Publicado em: quinta-feira, 06/02/2014

Egípcias se unem contra prática cultural nociva

Egípcias se unem contra prática cultural nocivaDeclarado pela OMS (a Organização Mundial da Saúde) celebra-se nesta quinta-feira, 06 de fevereiro, o Dia Internacional da Tolerância Zero Contra a Mutilação Genital Feminina. O costume da mutilação, também conhecido como ablação, é antigo e nocivo, e muitas vezes praticado sob a justificativa de que se trata de um dever religioso. As autoridades também costumam fazer vistas grossas, e cerca de 90% das egípcias passaram pelo processo.

Tentando alertar para o fato, diversas organizações e associações civis egípcias, como o Centro Canal para Estudos de Formação e Pesquisa, lançaram a campanha, e esperam através dela sensibiliza a população a ponto de erradicar o hábito definitivamente. O País é um dos que possuem o maior número de mutilações genitais no mundo. Para Omnia Arki, porta-voz do Centro, é necessário explicitar que nenhuma mutilação genital é defendida em qualquer texto religioso.

Embora as leis do Egito punam a ablação, os casos continuam acontecendo.

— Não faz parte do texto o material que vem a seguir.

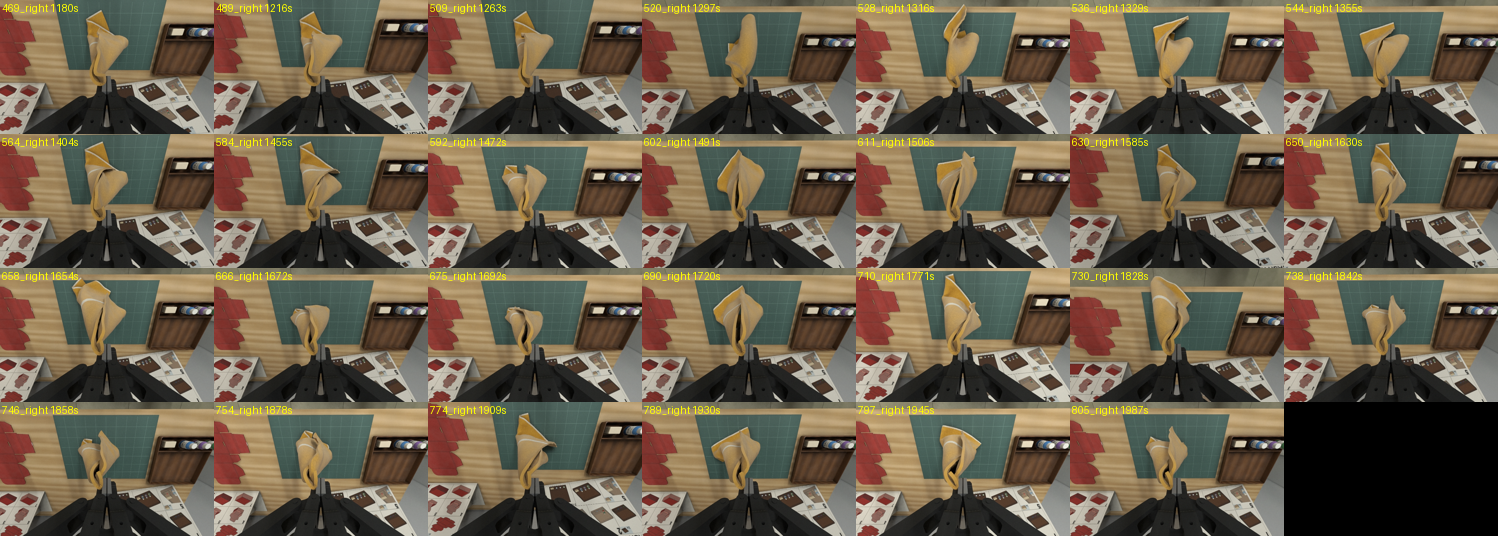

É que as leis são inúteis até as pessoas que perpetuam o costume mudem suas crenças, disse o professor da Universidade do Cairo, Tareq Anis, dá aulas de sexologia e também preside a Sociedade Pan Árabe de Medicina Sexual. A maioria das vezes são as mães que levam suas filhas ao médico para executar o procedimento, muitas crescem se sentindo incapazes e destroçadas, infelizes com o próprio corpo.

As implicações são físicas, sexuais, emocionais, sociais e pessoais. E, embora a prática comece a diminuir entre as mulheres e meninas o índice ainda é muito alto. Mas, para Anis, é basicamente uma questão cultural e tradição, uma vez que não possuem nenhuma utilidade médica.

Morte

Se a mutilação não traz nenhum benefício médico, os malefícios já são mais do que sabidos. Após passar pela mutilação genital, uma adolescente sofreu complicações e morreu em decorrência disso. Foi em junho de 2008, e desde então o costume passou a ser crime, constando no código penal do Egito e prevendo penas de prisão com de três meses de prisão até dois anos, e até US$ 800 de multas.